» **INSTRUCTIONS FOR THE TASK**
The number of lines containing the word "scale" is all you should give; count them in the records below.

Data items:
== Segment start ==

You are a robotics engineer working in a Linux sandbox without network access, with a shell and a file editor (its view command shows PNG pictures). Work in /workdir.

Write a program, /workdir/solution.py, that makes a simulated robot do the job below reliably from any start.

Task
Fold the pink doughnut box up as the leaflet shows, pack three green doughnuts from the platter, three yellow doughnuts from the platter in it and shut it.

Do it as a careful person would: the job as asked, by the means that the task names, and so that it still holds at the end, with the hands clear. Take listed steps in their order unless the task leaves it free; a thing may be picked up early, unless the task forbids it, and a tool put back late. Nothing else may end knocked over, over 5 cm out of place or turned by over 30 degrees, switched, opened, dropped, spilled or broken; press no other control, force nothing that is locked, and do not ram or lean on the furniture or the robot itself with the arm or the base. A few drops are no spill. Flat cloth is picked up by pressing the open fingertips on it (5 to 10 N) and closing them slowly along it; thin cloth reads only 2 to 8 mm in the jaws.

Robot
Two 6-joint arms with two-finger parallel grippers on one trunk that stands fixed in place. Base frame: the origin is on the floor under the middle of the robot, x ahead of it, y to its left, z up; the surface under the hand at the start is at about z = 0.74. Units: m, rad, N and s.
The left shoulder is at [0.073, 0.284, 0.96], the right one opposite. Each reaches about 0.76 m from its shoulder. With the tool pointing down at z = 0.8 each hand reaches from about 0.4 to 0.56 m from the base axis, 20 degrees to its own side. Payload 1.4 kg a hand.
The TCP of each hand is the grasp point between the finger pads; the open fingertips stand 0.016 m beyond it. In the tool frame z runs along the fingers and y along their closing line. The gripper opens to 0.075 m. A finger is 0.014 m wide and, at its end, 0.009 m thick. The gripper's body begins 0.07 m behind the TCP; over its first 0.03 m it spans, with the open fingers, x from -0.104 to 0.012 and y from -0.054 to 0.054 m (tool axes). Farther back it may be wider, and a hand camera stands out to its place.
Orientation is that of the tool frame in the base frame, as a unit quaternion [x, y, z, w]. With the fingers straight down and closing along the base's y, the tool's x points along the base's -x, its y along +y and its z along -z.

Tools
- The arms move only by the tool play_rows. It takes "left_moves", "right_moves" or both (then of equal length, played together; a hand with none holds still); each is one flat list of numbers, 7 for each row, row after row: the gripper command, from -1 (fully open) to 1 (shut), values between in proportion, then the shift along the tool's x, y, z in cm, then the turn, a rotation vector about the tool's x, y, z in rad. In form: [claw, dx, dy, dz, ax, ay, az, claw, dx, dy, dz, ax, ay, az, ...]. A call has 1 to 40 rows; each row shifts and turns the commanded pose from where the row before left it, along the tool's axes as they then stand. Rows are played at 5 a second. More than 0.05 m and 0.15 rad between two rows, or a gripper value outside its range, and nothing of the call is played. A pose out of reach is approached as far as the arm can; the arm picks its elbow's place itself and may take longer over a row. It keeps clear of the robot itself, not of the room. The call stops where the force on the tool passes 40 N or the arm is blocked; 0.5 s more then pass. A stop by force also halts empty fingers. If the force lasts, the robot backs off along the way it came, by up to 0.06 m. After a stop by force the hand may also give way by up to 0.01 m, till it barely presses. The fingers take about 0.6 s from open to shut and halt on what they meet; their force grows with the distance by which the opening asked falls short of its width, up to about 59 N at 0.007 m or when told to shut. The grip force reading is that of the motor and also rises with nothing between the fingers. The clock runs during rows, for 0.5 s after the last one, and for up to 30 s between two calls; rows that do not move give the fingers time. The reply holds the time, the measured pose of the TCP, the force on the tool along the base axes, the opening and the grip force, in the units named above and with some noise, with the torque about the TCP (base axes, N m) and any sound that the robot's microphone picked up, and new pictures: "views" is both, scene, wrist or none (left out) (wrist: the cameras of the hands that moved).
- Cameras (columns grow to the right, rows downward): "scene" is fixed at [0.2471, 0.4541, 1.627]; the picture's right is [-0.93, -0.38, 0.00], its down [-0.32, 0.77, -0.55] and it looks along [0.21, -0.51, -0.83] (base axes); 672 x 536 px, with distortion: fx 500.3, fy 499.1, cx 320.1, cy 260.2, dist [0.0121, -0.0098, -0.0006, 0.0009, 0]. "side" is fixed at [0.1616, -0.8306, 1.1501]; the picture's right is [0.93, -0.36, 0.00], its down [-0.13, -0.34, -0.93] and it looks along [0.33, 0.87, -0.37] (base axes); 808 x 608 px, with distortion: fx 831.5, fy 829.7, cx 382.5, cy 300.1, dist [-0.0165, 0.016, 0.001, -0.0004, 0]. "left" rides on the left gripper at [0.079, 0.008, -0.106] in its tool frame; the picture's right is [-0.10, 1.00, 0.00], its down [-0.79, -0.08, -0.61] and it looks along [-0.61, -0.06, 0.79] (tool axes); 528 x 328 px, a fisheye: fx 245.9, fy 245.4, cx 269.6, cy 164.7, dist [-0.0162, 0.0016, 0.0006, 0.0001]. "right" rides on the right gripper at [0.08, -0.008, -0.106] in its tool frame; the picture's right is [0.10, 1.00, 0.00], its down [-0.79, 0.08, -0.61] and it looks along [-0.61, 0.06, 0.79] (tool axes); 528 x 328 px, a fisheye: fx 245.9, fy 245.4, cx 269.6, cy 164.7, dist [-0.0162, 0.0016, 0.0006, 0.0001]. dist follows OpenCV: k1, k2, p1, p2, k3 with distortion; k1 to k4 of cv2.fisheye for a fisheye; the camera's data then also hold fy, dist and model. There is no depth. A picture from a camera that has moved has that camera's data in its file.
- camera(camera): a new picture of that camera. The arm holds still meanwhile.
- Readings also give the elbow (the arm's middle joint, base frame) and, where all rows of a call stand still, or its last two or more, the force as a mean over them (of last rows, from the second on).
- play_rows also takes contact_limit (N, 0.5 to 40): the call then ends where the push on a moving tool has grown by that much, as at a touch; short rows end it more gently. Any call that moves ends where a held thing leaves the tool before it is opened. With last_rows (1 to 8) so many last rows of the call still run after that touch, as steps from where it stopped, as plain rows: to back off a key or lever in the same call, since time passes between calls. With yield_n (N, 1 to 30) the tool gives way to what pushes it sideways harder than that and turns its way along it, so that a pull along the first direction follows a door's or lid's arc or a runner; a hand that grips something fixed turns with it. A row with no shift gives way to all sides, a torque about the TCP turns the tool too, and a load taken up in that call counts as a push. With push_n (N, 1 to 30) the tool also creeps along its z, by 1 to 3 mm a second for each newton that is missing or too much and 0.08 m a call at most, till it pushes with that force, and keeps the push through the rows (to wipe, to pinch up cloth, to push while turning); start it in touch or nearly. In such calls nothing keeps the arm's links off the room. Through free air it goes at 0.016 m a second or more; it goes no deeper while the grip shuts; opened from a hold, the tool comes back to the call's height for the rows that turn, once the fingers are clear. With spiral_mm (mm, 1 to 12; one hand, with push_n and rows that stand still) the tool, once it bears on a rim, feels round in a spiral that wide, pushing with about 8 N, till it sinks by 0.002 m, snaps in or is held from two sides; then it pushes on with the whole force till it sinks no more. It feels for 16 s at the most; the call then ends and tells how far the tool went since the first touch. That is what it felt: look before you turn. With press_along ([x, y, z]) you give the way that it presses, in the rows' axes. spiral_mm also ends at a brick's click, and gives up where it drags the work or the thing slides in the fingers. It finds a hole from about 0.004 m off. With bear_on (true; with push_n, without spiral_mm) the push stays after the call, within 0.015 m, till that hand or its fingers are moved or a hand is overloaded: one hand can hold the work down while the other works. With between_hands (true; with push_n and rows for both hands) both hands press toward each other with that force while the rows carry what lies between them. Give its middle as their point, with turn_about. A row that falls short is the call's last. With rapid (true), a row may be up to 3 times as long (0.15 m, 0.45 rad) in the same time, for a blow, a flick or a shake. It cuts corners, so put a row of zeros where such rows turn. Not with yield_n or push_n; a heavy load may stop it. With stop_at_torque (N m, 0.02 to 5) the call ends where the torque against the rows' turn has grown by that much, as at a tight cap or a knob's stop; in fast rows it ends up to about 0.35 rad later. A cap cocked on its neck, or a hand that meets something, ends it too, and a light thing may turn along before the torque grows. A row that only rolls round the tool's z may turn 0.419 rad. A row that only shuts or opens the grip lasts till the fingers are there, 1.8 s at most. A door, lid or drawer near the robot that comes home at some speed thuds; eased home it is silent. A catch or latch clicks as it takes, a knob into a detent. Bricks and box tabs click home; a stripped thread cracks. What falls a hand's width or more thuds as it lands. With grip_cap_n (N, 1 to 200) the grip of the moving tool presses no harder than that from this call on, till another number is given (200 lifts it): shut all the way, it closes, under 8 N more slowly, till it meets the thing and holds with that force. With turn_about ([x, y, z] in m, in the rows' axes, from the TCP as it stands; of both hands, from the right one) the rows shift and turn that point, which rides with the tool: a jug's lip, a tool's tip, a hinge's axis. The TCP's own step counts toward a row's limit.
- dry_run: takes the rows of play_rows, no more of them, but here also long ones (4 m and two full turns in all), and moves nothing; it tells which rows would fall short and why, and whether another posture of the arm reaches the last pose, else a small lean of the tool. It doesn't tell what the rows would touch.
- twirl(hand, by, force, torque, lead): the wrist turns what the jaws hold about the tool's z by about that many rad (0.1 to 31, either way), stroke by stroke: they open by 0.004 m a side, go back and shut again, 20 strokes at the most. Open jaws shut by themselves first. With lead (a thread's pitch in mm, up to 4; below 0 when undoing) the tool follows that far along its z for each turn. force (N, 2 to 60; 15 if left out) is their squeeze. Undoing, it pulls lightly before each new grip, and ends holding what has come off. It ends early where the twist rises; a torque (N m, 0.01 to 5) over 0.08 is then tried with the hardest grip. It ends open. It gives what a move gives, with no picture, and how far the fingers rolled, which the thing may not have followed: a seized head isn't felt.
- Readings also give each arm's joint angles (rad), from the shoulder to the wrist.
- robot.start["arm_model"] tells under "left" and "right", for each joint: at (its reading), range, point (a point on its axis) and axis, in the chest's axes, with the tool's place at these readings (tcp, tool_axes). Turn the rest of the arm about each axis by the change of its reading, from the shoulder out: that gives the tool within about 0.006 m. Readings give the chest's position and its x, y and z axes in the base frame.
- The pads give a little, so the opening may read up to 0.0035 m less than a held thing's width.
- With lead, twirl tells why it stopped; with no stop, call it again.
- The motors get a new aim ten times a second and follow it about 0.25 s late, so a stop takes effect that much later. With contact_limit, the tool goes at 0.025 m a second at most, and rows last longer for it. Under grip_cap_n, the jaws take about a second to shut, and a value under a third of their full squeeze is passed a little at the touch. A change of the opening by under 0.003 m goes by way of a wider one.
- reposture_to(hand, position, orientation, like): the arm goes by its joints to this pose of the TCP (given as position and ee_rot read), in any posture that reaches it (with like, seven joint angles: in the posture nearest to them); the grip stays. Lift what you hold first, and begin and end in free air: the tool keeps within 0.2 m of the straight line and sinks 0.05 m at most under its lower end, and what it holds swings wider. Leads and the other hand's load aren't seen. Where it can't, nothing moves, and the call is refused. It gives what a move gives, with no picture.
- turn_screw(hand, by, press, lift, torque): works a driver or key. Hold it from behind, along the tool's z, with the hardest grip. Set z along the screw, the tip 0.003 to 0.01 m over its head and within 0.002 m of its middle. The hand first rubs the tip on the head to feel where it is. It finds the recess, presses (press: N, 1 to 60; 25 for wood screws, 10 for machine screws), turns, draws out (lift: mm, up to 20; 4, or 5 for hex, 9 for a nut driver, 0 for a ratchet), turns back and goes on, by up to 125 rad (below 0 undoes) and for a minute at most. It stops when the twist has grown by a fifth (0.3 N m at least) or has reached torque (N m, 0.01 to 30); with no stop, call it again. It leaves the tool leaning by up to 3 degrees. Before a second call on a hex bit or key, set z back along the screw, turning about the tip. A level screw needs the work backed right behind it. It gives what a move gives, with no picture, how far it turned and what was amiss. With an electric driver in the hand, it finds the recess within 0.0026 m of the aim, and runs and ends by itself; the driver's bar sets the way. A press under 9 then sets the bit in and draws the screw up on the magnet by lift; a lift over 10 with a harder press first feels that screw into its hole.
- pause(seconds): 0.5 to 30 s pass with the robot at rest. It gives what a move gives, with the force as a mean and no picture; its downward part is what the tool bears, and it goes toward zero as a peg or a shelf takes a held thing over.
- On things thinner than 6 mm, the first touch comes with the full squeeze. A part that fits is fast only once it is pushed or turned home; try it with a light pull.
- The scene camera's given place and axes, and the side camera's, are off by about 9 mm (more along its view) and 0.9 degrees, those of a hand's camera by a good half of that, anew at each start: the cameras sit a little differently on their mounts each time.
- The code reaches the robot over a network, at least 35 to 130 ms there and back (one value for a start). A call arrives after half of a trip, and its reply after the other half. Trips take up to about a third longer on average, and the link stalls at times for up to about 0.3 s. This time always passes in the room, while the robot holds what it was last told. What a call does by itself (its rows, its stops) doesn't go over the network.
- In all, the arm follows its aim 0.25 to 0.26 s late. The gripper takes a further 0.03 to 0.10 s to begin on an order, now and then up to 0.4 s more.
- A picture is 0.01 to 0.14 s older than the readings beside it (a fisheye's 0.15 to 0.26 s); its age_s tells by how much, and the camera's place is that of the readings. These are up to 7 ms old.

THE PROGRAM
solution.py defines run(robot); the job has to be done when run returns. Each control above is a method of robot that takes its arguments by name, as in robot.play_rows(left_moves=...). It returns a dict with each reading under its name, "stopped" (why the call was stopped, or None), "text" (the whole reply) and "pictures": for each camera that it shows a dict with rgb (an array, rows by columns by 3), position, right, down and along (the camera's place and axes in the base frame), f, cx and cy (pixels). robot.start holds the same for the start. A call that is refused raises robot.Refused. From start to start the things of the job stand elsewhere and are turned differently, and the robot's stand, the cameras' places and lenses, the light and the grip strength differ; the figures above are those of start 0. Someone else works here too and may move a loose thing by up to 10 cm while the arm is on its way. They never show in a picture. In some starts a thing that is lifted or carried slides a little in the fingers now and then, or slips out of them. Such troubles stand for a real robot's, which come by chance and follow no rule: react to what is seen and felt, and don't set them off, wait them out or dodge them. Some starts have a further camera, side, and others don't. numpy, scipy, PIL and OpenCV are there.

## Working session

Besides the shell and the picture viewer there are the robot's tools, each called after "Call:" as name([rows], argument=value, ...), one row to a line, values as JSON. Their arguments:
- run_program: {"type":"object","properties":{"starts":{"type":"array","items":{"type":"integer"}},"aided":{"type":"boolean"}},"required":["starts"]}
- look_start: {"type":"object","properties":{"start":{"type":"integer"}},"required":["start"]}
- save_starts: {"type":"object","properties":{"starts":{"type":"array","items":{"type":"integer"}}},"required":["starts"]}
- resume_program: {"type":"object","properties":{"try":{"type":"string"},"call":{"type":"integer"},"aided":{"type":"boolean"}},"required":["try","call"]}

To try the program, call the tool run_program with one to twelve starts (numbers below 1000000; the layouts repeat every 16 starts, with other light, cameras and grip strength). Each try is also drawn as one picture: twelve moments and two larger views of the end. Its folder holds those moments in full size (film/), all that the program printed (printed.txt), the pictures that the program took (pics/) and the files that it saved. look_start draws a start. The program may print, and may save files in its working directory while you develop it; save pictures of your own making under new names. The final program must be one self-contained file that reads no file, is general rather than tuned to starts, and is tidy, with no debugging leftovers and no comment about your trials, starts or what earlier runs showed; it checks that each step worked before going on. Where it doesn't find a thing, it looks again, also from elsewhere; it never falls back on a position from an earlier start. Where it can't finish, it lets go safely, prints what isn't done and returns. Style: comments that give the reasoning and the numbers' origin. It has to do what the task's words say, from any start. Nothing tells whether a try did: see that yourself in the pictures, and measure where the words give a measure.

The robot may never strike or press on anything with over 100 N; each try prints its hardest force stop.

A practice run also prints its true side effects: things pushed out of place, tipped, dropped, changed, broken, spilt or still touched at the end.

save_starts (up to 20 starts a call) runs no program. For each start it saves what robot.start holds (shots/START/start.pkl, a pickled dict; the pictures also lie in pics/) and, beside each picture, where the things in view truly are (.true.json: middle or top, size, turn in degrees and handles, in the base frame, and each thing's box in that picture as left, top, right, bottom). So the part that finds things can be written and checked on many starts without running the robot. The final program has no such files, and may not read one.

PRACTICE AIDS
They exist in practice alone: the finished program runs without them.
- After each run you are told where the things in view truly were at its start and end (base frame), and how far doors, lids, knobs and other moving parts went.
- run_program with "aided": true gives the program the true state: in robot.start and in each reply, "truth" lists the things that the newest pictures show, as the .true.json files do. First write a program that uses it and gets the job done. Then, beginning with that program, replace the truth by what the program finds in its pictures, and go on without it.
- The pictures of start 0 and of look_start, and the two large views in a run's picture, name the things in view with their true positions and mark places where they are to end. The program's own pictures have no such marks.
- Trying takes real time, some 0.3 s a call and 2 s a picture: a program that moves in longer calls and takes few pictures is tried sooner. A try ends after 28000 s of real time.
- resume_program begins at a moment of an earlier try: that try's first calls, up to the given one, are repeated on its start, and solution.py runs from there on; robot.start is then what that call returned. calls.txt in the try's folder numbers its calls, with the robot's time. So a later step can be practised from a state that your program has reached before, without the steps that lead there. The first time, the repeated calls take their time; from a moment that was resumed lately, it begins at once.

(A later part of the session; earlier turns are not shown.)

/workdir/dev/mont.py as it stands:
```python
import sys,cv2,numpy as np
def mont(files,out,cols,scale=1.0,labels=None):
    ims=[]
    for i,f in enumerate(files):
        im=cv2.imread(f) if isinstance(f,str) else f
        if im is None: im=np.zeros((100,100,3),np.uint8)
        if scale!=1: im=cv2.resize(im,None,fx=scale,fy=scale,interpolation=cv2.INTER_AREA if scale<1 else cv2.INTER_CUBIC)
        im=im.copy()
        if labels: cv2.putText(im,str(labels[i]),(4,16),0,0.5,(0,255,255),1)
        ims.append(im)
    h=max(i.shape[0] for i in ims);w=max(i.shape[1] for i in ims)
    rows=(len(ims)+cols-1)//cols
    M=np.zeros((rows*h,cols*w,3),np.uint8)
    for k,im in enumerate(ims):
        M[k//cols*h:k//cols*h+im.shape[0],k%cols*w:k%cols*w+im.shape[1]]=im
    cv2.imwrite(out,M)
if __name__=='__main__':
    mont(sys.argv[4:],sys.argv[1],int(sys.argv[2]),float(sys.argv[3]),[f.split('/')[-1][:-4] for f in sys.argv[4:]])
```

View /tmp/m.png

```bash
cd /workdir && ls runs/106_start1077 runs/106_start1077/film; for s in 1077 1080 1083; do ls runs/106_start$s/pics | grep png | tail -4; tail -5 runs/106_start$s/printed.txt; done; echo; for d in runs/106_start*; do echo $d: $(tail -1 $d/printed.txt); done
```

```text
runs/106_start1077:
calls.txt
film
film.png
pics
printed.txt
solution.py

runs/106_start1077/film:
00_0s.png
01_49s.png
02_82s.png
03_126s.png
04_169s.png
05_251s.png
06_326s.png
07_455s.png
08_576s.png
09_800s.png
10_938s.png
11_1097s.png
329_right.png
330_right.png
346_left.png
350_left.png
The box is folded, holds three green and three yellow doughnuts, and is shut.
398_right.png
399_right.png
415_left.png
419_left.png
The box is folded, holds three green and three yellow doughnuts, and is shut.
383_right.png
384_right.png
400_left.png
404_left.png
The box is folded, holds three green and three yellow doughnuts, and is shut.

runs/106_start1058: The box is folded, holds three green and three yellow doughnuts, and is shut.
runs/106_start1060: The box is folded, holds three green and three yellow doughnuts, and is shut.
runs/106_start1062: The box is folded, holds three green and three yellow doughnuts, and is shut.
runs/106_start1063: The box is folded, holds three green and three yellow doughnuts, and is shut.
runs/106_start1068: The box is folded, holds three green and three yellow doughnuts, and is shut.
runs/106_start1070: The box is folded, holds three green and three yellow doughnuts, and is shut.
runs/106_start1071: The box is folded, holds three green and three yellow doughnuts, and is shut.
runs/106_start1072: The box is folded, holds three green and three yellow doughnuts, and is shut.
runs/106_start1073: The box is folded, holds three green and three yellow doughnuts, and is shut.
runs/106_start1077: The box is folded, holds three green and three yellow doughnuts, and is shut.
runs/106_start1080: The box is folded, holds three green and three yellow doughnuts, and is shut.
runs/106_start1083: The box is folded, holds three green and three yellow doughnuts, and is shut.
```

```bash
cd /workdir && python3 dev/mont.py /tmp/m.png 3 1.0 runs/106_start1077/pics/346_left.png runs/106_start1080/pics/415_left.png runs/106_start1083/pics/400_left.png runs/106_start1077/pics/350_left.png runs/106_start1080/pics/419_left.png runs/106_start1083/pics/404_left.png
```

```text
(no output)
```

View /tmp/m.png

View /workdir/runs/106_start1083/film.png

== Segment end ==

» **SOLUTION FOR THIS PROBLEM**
2